If we review the response headers for the CORS preflight request shown earlier, we can see that the server does authorize the receipt of CORS request from the http://coreRazor website:
HTTP/1.1 200 OK
Vary: Origin
Server: Kestrel
Access-Control-Allow-Credentials: true
Access-Control-Allow-Headers: content-type
Access-Control-Allow-Origin: http://corerazor
X-Powered-By: ASP.NET
Content-Length: 0
In the highlighted headers, we can see that the server is indicating that CORS requests to this server from the website are allowed if they supply credentials, and if the requests originate from the http://coreRazor site. With this information, the JavaScript engine can now proceed to perform the POST request with JSON content to send to the WebAPI controller for processing.
Post Scriptum:
Following the writing of this article, a new module called the IIS CORS module has become available.
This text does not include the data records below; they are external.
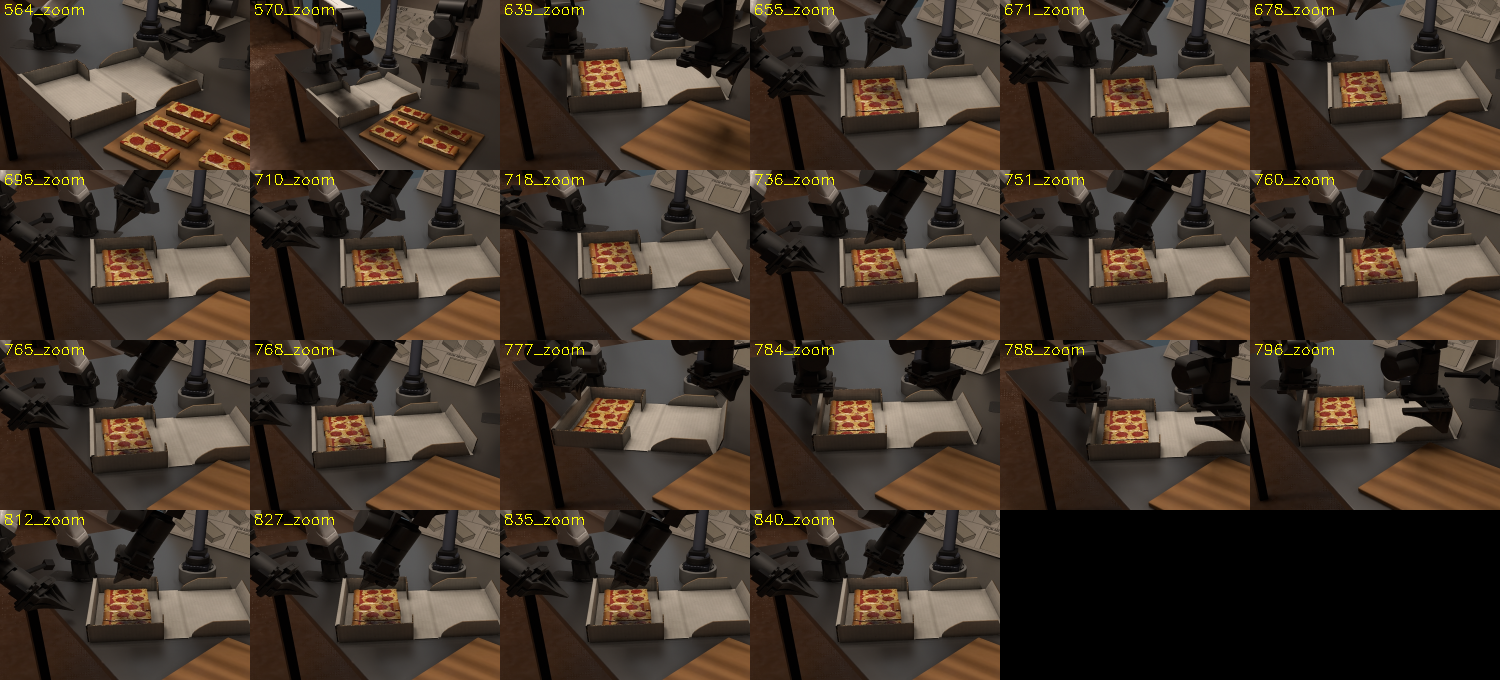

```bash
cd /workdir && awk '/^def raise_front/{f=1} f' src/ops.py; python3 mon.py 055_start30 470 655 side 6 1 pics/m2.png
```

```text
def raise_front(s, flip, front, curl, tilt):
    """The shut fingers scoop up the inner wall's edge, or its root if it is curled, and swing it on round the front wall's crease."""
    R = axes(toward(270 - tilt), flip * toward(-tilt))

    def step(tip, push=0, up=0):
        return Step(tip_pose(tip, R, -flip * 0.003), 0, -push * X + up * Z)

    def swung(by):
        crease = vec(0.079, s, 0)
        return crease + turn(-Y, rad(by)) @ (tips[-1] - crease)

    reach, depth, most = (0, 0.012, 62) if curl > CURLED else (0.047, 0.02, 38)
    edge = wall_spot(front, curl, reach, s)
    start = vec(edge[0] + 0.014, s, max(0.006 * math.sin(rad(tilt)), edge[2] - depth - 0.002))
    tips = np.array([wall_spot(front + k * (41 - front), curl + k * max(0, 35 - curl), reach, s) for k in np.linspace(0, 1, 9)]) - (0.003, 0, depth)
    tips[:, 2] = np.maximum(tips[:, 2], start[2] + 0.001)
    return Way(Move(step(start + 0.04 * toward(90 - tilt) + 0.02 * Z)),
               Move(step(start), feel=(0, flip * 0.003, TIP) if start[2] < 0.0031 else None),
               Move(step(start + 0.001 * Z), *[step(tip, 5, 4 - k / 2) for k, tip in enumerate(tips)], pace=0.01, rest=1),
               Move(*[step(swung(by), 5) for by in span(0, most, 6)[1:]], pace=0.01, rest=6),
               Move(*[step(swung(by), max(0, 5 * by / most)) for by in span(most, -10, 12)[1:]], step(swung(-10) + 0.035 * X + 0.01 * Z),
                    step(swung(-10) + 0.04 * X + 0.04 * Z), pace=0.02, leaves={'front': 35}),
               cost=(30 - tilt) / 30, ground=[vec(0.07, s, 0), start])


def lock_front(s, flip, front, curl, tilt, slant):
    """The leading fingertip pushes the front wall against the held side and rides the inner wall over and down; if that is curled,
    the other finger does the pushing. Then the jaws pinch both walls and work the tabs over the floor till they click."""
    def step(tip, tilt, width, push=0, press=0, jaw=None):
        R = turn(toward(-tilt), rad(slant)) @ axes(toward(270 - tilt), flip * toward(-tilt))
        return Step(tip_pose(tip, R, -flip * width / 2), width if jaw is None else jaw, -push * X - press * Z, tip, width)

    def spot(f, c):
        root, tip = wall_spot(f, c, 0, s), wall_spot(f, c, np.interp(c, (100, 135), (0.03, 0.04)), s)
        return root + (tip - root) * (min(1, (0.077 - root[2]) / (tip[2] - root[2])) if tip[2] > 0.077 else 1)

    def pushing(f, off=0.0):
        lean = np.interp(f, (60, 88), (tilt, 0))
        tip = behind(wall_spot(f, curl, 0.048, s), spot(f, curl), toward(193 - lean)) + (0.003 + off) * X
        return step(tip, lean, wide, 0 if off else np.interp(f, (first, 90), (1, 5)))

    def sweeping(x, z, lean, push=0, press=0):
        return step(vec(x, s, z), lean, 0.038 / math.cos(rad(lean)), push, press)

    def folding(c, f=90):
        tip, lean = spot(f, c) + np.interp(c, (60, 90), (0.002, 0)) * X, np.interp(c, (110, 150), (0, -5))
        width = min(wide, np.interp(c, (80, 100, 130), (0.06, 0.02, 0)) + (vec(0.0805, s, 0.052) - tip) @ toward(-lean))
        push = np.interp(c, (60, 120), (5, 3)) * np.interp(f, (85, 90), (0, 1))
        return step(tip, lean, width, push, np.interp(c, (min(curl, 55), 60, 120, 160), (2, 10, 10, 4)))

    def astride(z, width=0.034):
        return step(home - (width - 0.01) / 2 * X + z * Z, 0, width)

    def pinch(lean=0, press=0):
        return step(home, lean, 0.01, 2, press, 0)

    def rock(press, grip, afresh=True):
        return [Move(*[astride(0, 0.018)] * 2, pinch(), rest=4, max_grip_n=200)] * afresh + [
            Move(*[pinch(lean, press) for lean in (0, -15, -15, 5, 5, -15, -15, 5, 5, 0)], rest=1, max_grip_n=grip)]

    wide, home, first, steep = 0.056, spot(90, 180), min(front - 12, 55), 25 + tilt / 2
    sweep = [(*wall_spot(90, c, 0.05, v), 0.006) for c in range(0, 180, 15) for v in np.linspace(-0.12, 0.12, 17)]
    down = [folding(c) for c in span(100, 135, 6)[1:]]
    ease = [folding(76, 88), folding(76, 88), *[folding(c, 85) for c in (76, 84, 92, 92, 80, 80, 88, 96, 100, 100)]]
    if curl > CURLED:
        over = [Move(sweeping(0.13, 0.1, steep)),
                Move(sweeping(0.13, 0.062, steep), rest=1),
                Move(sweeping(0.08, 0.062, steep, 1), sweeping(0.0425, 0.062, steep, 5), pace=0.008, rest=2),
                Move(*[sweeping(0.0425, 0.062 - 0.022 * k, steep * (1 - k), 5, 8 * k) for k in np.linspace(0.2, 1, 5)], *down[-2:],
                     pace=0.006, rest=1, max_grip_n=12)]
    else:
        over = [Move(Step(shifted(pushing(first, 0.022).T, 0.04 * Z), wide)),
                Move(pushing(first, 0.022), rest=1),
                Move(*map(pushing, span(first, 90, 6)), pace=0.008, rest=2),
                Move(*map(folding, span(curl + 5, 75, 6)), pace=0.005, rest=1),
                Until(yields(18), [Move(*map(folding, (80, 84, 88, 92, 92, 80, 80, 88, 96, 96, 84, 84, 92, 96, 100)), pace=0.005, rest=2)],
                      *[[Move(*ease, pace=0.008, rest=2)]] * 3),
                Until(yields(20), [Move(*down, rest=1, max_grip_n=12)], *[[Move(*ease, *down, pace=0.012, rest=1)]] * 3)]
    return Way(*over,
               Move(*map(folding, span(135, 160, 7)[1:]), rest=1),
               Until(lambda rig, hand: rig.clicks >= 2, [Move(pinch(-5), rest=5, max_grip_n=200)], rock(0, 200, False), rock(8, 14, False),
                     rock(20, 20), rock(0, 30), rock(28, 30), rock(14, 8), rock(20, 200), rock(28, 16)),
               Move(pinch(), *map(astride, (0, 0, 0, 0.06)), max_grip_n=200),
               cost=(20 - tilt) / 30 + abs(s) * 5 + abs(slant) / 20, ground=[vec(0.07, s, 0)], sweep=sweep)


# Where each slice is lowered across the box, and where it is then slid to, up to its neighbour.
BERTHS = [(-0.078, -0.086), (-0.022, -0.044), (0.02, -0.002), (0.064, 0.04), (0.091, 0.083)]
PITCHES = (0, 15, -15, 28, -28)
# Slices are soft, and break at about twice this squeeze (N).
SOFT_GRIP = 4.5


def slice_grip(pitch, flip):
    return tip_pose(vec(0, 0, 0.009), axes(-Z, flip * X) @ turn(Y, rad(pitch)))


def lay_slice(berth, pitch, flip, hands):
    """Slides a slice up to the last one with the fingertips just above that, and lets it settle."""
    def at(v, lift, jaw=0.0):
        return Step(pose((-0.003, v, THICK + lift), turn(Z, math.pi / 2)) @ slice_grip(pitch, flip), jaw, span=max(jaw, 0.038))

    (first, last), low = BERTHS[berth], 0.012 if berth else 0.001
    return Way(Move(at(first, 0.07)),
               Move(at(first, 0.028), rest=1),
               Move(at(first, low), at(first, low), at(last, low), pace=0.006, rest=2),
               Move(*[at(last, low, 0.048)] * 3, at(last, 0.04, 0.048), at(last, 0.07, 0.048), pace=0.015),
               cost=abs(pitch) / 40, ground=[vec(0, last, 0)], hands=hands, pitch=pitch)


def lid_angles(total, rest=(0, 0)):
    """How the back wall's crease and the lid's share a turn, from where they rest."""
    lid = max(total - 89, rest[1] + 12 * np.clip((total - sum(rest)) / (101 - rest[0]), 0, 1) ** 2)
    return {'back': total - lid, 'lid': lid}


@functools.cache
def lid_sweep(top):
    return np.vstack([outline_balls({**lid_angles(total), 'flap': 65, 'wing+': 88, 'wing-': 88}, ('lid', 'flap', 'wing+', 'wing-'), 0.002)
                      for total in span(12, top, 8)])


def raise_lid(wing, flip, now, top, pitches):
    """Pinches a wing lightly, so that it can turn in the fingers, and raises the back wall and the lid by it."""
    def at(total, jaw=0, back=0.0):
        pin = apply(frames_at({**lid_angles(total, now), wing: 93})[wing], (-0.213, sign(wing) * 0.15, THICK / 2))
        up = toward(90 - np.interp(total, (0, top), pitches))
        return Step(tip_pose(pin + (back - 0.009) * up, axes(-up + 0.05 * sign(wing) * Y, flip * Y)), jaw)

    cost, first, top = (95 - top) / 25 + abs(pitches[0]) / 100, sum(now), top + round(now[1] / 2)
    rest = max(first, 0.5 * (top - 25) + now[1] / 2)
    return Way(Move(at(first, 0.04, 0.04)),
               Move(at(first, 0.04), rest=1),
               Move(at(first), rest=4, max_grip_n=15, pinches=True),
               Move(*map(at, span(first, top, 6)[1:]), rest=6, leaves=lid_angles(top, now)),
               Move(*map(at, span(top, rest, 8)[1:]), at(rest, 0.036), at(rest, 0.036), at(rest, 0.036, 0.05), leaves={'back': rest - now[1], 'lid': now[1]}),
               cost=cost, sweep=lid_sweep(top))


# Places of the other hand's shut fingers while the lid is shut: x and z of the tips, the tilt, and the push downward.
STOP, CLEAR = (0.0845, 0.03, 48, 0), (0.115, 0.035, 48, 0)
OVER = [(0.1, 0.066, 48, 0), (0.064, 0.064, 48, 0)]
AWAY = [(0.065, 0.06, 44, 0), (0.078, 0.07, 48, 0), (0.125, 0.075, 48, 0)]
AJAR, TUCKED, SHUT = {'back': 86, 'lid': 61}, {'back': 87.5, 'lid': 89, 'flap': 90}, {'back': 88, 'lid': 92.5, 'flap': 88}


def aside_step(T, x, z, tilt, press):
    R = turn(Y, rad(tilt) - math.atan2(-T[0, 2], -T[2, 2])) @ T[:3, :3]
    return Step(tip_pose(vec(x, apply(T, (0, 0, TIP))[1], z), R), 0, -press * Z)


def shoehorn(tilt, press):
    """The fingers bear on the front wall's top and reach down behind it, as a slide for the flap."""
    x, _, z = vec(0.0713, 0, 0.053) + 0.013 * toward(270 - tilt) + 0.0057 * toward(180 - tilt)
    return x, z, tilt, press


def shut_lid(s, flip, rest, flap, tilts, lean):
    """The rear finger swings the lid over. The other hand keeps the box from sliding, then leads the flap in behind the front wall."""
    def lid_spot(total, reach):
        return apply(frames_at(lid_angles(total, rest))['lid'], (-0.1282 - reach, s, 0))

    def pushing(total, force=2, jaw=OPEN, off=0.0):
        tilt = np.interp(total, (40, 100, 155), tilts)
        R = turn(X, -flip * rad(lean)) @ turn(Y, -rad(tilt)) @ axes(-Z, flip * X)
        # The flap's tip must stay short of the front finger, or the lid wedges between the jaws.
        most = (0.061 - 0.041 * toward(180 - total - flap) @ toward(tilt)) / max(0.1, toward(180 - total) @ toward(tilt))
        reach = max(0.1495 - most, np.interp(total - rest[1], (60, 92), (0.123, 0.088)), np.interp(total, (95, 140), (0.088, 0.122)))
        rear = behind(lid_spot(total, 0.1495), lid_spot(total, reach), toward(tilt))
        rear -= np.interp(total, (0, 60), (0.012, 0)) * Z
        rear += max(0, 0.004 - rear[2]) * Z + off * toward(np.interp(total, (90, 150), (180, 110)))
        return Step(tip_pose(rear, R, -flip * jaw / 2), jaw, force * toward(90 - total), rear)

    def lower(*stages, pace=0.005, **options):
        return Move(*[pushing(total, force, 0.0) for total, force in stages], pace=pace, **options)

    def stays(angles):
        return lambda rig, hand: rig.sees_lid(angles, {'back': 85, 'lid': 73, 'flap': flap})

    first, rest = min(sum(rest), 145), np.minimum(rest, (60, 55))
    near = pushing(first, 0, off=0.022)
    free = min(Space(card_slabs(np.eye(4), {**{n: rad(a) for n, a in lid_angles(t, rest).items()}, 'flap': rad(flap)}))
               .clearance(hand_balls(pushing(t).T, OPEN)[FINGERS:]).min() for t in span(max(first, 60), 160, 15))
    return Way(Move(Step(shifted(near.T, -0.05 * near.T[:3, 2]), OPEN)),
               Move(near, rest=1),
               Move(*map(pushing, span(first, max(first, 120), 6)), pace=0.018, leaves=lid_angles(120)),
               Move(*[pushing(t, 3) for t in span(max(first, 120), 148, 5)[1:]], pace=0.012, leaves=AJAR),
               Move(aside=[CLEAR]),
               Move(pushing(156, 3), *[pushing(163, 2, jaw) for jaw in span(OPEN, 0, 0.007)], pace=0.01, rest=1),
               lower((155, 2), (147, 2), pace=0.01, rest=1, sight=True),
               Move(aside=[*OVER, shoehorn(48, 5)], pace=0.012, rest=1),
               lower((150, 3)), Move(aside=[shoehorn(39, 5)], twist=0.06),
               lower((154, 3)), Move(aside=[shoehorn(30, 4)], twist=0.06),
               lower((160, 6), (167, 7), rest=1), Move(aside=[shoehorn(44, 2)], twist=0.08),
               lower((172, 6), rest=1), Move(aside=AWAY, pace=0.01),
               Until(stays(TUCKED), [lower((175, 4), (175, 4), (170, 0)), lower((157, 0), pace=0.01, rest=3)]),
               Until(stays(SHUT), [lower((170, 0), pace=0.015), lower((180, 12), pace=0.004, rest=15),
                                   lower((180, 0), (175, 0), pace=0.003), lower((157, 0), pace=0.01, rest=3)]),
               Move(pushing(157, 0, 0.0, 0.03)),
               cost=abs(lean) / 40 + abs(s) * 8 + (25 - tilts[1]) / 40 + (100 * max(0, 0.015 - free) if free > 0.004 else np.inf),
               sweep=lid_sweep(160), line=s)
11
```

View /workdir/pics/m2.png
The module can be downloaded from the following link: https://www.iis.net/downloads/microsoft/iis-cors-module . Documentation on the module is available below, as well as configuration settings: https://docs.microsoft.com/en-us/iis/extensions/cors-module/cors-module-configuration-reference .
The way in which the module works is by hooking into the IIS pipeline very early on and intercepting and inspecting OPTIONS requests. If the request is determined to be a CORS preflight request, the request is handled even before the authentication stage of the IIS pipeline can be reached. This allows the module to handle requests even on websites that do not allow Anonymous authentication and then setup the authorization rules as described above. All you have to do is to install and configure the module, bypassing the configuration of the authorization rules.